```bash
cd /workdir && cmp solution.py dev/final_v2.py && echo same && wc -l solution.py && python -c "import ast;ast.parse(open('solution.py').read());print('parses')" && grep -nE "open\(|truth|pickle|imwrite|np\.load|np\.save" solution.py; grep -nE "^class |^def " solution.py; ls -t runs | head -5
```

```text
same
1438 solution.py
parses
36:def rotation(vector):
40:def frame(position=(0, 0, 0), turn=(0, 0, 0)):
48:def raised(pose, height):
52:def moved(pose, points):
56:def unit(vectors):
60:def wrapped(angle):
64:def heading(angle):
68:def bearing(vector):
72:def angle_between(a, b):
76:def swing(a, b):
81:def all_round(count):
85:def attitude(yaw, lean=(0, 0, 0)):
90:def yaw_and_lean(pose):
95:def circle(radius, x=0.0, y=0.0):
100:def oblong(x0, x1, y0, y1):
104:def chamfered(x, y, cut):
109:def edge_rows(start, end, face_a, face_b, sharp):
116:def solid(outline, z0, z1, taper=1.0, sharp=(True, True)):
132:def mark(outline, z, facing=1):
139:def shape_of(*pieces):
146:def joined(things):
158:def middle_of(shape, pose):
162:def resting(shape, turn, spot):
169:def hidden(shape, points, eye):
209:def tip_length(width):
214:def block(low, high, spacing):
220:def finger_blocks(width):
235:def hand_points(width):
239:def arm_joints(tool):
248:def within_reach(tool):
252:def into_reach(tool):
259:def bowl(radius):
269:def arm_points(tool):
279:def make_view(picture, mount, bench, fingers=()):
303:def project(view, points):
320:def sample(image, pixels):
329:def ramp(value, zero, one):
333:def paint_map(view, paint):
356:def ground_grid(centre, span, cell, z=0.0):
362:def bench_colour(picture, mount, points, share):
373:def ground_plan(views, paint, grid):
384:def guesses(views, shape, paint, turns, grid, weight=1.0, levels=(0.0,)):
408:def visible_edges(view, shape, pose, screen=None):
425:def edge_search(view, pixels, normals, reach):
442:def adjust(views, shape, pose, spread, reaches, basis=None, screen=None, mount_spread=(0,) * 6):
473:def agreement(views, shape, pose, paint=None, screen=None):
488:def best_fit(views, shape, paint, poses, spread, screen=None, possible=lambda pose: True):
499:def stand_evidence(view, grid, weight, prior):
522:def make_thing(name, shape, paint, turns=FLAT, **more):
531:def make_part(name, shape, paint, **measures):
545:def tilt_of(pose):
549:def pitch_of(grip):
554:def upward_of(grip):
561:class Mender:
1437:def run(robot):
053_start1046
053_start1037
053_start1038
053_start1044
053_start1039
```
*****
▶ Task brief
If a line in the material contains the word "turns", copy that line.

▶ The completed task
384:def guesses(views, shape, paint, turns, grid, weight=1.0, levels=(0.0,)):
522:def make_thing(name, shape, paint, turns=FLAT, **more):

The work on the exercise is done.